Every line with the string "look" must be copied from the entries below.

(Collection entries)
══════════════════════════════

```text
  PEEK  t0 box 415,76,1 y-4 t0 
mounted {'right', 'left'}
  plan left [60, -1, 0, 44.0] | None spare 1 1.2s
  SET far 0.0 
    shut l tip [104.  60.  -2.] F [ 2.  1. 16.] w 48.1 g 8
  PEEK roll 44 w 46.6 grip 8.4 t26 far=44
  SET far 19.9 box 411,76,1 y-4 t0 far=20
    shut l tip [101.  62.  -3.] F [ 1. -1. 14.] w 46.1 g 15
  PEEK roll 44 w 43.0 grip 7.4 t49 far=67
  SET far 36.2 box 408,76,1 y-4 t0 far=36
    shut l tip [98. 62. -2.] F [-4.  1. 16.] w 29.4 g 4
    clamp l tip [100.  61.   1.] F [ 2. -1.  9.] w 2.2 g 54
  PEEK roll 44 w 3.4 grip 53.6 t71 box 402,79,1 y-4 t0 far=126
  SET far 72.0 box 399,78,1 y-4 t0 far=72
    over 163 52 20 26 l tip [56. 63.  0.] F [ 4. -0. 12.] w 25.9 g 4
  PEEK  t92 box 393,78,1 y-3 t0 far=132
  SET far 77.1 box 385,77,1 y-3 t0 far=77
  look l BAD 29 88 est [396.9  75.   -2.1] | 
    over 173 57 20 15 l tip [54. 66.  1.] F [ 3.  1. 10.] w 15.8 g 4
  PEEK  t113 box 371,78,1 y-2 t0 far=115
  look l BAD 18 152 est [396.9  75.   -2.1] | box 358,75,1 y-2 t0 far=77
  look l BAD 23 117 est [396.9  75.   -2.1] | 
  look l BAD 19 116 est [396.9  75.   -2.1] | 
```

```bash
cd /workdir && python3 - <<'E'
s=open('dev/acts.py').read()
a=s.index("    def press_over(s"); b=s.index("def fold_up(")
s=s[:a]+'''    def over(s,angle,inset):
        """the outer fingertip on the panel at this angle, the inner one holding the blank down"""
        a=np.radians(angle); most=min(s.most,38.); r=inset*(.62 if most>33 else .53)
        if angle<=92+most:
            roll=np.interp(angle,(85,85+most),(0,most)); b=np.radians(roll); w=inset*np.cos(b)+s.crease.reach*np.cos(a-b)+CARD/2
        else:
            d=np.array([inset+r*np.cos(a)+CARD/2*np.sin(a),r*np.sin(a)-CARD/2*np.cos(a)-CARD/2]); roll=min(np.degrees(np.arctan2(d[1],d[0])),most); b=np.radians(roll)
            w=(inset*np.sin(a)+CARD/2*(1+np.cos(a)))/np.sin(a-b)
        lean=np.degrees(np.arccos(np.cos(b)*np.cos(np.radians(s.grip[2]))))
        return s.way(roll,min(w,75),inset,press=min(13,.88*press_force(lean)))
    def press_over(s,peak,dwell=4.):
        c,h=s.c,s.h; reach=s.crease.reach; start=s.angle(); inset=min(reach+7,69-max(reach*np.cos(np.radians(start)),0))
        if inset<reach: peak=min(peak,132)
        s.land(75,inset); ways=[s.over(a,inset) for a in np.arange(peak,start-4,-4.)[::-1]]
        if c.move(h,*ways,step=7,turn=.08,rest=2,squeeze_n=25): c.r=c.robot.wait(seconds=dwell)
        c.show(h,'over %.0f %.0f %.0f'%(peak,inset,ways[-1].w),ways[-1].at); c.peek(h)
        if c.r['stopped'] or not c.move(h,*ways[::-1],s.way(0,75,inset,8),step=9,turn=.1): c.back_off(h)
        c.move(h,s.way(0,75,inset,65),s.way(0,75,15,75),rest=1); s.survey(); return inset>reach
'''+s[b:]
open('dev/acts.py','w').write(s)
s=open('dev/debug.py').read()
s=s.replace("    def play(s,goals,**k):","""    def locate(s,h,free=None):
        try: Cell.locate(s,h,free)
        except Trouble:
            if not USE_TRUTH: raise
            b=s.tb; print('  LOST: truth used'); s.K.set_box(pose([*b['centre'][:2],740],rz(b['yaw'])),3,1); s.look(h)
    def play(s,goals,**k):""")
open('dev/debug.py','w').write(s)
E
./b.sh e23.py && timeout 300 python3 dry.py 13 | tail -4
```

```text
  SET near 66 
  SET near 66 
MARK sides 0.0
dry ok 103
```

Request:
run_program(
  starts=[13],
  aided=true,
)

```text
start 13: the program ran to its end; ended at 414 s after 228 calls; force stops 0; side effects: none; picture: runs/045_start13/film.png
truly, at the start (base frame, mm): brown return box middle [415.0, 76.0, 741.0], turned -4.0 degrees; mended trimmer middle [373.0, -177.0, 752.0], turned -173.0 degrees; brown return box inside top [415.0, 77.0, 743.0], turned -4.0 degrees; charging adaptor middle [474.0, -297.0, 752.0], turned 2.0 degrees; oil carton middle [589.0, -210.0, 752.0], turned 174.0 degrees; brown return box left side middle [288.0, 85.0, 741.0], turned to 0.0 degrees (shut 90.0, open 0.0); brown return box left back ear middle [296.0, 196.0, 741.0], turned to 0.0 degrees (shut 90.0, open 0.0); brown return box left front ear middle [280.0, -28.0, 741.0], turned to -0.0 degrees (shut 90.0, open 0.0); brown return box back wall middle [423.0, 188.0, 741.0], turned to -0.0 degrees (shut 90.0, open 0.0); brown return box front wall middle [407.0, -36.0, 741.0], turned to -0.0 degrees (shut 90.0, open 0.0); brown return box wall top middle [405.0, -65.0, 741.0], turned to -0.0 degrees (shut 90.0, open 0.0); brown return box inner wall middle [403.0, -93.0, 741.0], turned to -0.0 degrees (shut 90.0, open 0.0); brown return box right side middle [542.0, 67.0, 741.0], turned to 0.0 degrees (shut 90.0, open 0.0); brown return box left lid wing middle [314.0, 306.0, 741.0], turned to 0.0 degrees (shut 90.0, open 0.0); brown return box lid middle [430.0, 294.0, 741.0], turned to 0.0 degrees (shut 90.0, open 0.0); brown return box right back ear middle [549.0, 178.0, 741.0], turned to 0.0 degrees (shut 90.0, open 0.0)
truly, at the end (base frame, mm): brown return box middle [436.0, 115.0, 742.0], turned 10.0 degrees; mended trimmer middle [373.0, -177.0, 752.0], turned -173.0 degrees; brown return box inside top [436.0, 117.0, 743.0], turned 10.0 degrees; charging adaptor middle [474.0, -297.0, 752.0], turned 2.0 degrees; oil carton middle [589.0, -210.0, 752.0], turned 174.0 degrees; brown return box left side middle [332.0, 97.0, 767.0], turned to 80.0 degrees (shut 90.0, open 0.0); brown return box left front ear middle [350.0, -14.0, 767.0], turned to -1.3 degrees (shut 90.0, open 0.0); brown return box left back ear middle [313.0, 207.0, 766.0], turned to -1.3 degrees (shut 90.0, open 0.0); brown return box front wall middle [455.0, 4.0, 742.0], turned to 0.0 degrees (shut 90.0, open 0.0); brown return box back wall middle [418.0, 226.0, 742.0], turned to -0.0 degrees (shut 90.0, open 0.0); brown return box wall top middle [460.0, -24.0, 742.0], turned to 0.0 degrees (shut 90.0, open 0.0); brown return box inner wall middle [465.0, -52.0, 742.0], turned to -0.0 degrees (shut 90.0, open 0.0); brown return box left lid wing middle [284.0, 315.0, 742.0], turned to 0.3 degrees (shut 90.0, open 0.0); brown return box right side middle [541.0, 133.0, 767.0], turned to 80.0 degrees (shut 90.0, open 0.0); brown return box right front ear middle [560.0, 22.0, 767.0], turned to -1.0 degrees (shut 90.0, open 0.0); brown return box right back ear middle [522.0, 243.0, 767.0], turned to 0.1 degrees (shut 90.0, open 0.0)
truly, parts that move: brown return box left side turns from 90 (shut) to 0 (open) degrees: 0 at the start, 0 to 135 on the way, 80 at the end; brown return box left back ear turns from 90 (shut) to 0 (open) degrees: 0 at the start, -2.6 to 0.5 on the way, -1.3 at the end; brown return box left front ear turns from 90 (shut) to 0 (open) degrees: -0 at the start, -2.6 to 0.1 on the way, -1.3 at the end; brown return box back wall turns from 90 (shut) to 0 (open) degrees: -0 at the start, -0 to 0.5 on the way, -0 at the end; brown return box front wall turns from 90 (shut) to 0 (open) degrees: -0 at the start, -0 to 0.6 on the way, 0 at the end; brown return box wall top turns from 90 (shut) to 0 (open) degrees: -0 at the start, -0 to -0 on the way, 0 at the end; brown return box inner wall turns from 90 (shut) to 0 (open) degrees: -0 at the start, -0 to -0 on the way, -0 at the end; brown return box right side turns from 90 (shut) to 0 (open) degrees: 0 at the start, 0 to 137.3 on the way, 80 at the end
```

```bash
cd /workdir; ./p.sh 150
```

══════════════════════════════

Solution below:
  look l BAD 29 88 est [396.9  75.   -2.1] | 
  look l BAD 18 152 est [396.9  75.   -2.1] | box 358,75,1 y-2 t0 far=77
  look l BAD 23 117 est [396.9  75.   -2.1] | 
  look l BAD 19 116 est [396.9  75.   -2.1] | 
            b=s.tb; print('  LOST: truth used'); s.K.set_box(pose([*b['centre'][:2],740],rz(b['yaw'])),3,1); s.look(h)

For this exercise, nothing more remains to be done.